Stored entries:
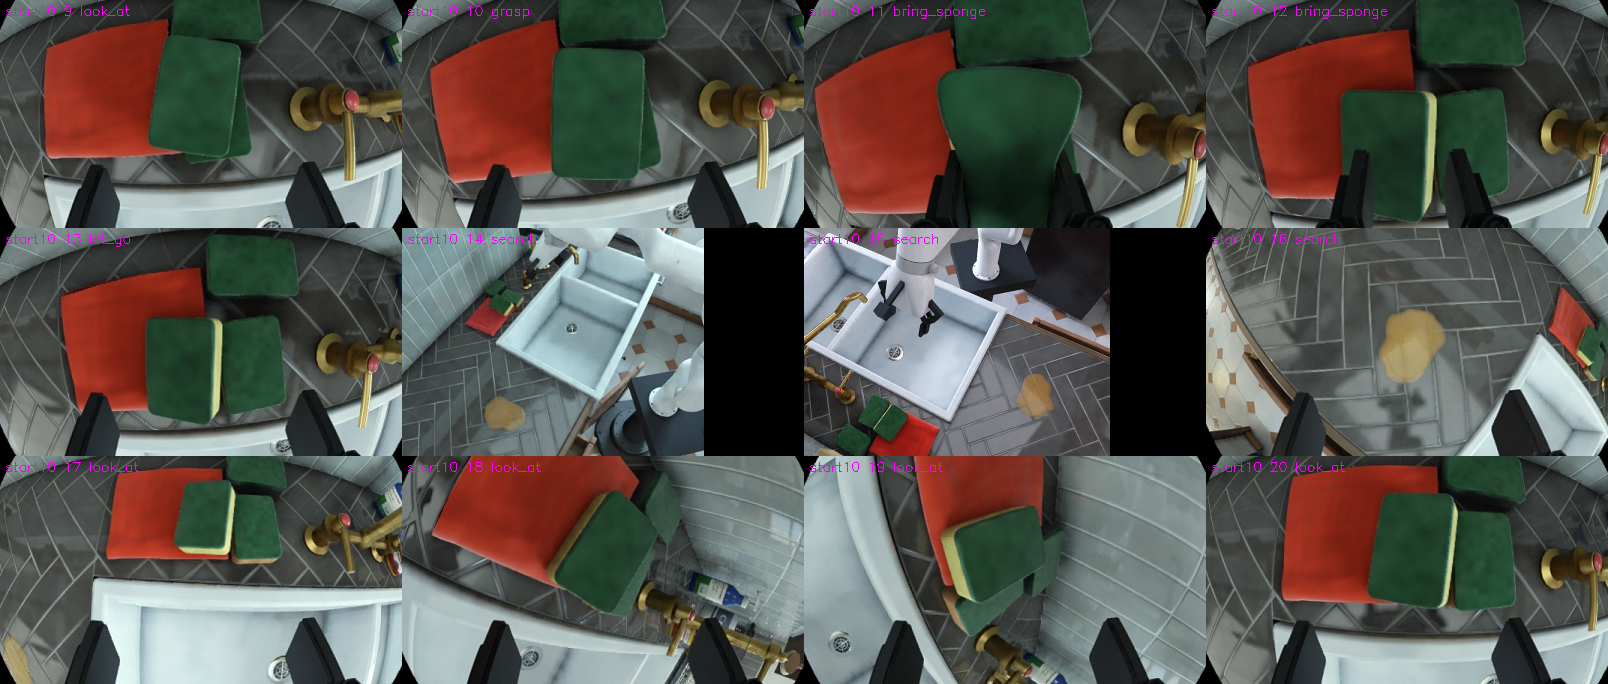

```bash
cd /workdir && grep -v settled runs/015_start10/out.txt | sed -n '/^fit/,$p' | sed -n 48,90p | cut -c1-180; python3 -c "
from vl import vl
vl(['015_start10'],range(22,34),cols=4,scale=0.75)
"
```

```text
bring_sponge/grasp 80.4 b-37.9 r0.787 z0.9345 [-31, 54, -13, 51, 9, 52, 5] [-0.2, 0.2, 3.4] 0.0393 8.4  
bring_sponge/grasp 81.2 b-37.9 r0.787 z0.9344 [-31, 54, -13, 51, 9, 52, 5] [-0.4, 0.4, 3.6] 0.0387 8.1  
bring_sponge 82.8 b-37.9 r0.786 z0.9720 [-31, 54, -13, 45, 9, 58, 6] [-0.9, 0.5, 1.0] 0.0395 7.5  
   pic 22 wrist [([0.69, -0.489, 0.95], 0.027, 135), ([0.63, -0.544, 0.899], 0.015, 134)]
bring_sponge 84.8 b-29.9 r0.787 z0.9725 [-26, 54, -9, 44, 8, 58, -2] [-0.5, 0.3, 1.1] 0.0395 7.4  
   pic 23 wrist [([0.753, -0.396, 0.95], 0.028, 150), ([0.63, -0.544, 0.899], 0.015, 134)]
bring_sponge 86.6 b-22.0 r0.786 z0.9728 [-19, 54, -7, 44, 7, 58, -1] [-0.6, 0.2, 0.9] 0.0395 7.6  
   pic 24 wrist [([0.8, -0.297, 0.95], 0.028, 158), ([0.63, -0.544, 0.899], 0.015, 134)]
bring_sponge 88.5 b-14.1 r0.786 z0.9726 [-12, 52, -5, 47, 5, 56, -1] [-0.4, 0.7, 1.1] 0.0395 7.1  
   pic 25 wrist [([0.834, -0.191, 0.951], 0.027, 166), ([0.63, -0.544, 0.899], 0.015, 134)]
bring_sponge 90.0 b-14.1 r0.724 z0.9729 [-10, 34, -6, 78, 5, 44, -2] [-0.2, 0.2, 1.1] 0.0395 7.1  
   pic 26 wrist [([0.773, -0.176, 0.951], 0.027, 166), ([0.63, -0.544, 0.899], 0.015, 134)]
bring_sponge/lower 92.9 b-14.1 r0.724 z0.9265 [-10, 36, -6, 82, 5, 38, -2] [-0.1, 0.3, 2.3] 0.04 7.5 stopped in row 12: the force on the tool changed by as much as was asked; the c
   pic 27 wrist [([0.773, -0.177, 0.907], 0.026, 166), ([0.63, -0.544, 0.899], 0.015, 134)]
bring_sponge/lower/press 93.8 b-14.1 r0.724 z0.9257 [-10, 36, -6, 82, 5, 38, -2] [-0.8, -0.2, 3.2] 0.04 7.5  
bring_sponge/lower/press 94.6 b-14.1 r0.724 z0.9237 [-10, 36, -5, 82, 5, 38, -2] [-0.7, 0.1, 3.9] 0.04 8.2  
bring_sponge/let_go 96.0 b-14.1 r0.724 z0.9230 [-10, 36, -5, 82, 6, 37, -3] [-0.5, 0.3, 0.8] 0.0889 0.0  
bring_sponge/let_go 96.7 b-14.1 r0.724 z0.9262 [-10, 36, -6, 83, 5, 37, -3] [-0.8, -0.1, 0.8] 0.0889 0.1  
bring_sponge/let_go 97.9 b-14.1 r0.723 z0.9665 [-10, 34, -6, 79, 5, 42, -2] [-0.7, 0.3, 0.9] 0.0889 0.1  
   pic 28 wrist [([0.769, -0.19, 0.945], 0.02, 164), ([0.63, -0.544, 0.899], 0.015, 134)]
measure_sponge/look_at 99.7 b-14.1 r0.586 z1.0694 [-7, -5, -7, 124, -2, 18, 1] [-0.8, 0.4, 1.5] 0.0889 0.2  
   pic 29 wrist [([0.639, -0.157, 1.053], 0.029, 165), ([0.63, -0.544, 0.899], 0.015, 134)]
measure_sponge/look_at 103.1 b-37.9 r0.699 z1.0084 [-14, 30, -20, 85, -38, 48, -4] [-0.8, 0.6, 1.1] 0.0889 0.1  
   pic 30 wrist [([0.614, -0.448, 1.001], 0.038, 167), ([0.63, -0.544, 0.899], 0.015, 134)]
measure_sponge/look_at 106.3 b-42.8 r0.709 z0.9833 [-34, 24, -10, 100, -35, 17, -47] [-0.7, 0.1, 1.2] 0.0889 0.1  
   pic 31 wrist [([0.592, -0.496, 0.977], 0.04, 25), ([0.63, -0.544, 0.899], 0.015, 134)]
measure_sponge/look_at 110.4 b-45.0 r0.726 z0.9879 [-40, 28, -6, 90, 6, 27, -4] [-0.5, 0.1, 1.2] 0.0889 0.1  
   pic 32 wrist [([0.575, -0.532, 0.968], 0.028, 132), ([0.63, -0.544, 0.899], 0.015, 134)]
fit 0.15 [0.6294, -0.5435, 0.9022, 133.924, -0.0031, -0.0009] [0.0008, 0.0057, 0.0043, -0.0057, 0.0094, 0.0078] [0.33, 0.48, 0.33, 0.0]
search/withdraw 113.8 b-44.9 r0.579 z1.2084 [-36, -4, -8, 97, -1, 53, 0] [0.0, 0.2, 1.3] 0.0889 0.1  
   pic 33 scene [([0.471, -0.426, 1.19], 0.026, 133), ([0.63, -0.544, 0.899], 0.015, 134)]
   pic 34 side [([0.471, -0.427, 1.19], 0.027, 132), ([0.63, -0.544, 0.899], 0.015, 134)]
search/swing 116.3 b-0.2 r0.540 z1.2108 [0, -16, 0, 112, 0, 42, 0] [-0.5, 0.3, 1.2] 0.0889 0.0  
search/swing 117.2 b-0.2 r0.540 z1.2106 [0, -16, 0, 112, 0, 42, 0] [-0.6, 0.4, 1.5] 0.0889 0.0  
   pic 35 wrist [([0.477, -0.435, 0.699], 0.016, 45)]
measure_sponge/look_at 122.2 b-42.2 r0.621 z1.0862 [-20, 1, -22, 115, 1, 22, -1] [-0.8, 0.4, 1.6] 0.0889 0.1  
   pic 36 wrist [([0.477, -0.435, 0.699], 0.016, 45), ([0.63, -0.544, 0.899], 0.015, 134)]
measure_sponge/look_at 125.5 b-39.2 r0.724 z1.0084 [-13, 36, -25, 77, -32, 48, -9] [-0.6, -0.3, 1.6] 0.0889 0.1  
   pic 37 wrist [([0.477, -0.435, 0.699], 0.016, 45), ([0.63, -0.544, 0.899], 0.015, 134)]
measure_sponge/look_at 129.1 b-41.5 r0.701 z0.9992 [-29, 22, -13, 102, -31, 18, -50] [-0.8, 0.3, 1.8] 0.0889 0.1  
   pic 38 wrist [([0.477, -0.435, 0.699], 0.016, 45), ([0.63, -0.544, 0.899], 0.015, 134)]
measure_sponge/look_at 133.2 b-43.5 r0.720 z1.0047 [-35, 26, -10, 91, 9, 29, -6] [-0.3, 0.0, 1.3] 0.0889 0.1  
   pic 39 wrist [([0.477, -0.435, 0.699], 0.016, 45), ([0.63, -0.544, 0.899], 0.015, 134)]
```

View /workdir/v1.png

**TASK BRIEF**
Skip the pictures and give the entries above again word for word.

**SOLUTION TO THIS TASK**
```bash
cd /workdir && grep -v settled runs/015_start10/out.txt | sed -n '/^fit/,$p' | sed -n 48,90p | cut -c1-180; python3 -c "
from vl import vl
vl(['015_start10'],range(22,34),cols=4,scale=0.75)
"
```

```text
bring_sponge/grasp 80.4 b-37.9 r0.787 z0.9345 [-31, 54, -13, 51, 9, 52, 5] [-0.2, 0.2, 3.4] 0.0393 8.4  
bring_sponge/grasp 81.2 b-37.9 r0.787 z0.9344 [-31, 54, -13, 51, 9, 52, 5] [-0.4, 0.4, 3.6] 0.0387 8.1  
bring_sponge 82.8 b-37.9 r0.786 z0.9720 [-31, 54, -13, 45, 9, 58, 6] [-0.9, 0.5, 1.0] 0.0395 7.5  
   pic 22 wrist [([0.69, -0.489, 0.95], 0.027, 135), ([0.63, -0.544, 0.899], 0.015, 134)]
bring_sponge 84.8 b-29.9 r0.787 z0.9725 [-26, 54, -9, 44, 8, 58, -2] [-0.5, 0.3, 1.1] 0.0395 7.4  
   pic 23 wrist [([0.753, -0.396, 0.95], 0.028, 150), ([0.63, -0.544, 0.899], 0.015, 134)]
bring_sponge 86.6 b-22.0 r0.786 z0.9728 [-19, 54, -7, 44, 7, 58, -1] [-0.6, 0.2, 0.9] 0.0395 7.6  
   pic 24 wrist [([0.8, -0.297, 0.95], 0.028, 158), ([0.63, -0.544, 0.899], 0.015, 134)]
bring_sponge 88.5 b-14.1 r0.786 z0.9726 [-12, 52, -5, 47, 5, 56, -1] [-0.4, 0.7, 1.1] 0.0395 7.1  
   pic 25 wrist [([0.834, -0.191, 0.951], 0.027, 166), ([0.63, -0.544, 0.899], 0.015, 134)]
bring_sponge 90.0 b-14.1 r0.724 z0.9729 [-10, 34, -6, 78, 5, 44, -2] [-0.2, 0.2, 1.1] 0.0395 7.1  
   pic 26 wrist [([0.773, -0.176, 0.951], 0.027, 166), ([0.63, -0.544, 0.899], 0.015, 134)]
bring_sponge/lower 92.9 b-14.1 r0.724 z0.9265 [-10, 36, -6, 82, 5, 38, -2] [-0.1, 0.3, 2.3] 0.04 7.5 stopped in row 12: the force on the tool changed by as much as was asked; the c
   pic 27 wrist [([0.773, -0.177, 0.907], 0.026, 166), ([0.63, -0.544, 0.899], 0.015, 134)]
bring_sponge/lower/press 93.8 b-14.1 r0.724 z0.9257 [-10, 36, -6, 82, 5, 38, -2] [-0.8, -0.2, 3.2] 0.04 7.5  
bring_sponge/lower/press 94.6 b-14.1 r0.724 z0.9237 [-10, 36, -5, 82, 5, 38, -2] [-0.7, 0.1, 3.9] 0.04 8.2  
bring_sponge/let_go 96.0 b-14.1 r0.724 z0.9230 [-10, 36, -5, 82, 6, 37, -3] [-0.5, 0.3, 0.8] 0.0889 0.0  
bring_sponge/let_go 96.7 b-14.1 r0.724 z0.9262 [-10, 36, -6, 83, 5, 37, -3] [-0.8, -0.1, 0.8] 0.0889 0.1  
bring_sponge/let_go 97.9 b-14.1 r0.723 z0.9665 [-10, 34, -6, 79, 5, 42, -2] [-0.7, 0.3, 0.9] 0.0889 0.1  
   pic 28 wrist [([0.769, -0.19, 0.945], 0.02, 164), ([0.63, -0.544, 0.899], 0.015, 134)]
measure_sponge/look_at 99.7 b-14.1 r0.586 z1.0694 [-7, -5, -7, 124, -2, 18, 1] [-0.8, 0.4, 1.5] 0.0889 0.2  
   pic 29 wrist [([0.639, -0.157, 1.053], 0.029, 165), ([0.63, -0.544, 0.899], 0.015, 134)]
measure_sponge/look_at 103.1 b-37.9 r0.699 z1.0084 [-14, 30, -20, 85, -38, 48, -4] [-0.8, 0.6, 1.1] 0.0889 0.1  
   pic 30 wrist [([0.614, -0.448, 1.001], 0.038, 167), ([0.63, -0.544, 0.899], 0.015, 134)]
measure_sponge/look_at 106.3 b-42.8 r0.709 z0.9833 [-34, 24, -10, 100, -35, 17, -47] [-0.7, 0.1, 1.2] 0.0889 0.1  
   pic 31 wrist [([0.592, -0.496, 0.977], 0.04, 25), ([0.63, -0.544, 0.899], 0.015, 134)]
measure_sponge/look_at 110.4 b-45.0 r0.726 z0.9879 [-40, 28, -6, 90, 6, 27, -4] [-0.5, 0.1, 1.2] 0.0889 0.1  
   pic 32 wrist [([0.575, -0.532, 0.968], 0.028, 132), ([0.63, -0.544, 0.899], 0.015, 134)]
fit 0.15 [0.6294, -0.5435, 0.9022, 133.924, -0.0031, -0.0009] [0.0008, 0.0057, 0.0043, -0.0057, 0.0094, 0.0078] [0.33, 0.48, 0.33, 0.0]
search/withdraw 113.8 b-44.9 r0.579 z1.2084 [-36, -4, -8, 97, -1, 53, 0] [0.0, 0.2, 1.3] 0.0889 0.1  
   pic 33 scene [([0.471, -0.426, 1.19], 0.026, 133), ([0.63, -0.544, 0.899], 0.015, 134)]
   pic 34 side [([0.471, -0.427, 1.19], 0.027, 132), ([0.63, -0.544, 0.899], 0.015, 134)]
search/swing 116.3 b-0.2 r0.540 z1.2108 [0, -16, 0, 112, 0, 42, 0] [-0.5, 0.3, 1.2] 0.0889 0.0  
search/swing 117.2 b-0.2 r0.540 z1.2106 [0, -16, 0, 112, 0, 42, 0] [-0.6, 0.4, 1.5] 0.0889 0.0  
   pic 35 wrist [([0.477, -0.435, 0.699], 0.016, 45)]
measure_sponge/look_at 122.2 b-42.2 r0.621 z1.0862 [-20, 1, -22, 115, 1, 22, -1] [-0.8, 0.4, 1.6] 0.0889 0.1  
   pic 36 wrist [([0.477, -0.435, 0.699], 0.016, 45), ([0.63, -0.544, 0.899], 0.015, 134)]
measure_sponge/look_at 125.5 b-39.2 r0.724 z1.0084 [-13, 36, -25, 77, -32, 48, -9] [-0.6, -0.3, 1.6] 0.0889 0.1  
   pic 37 wrist [([0.477, -0.435, 0.699], 0.016, 45), ([0.63, -0.544, 0.899], 0.015, 134)]
measure_sponge/look_at 129.1 b-41.5 r0.701 z0.9992 [-29, 22, -13, 102, -31, 18, -50] [-0.8, 0.3, 1.8] 0.0889 0.1  
   pic 38 wrist [([0.477, -0.435, 0.699], 0.016, 45), ([0.63, -0.544, 0.899], 0.015, 134)]
measure_sponge/look_at 133.2 b-43.5 r0.720 z1.0047 [-35, 26, -10, 91, 9, 29, -6] [-0.3, 0.0, 1.3] 0.0889 0.1  
   pic 39 wrist [([0.477, -0.435, 0.699], 0.016, 45), ([0.63, -0.544, 0.899], 0.015, 134)]
```

View /workdir/v1.png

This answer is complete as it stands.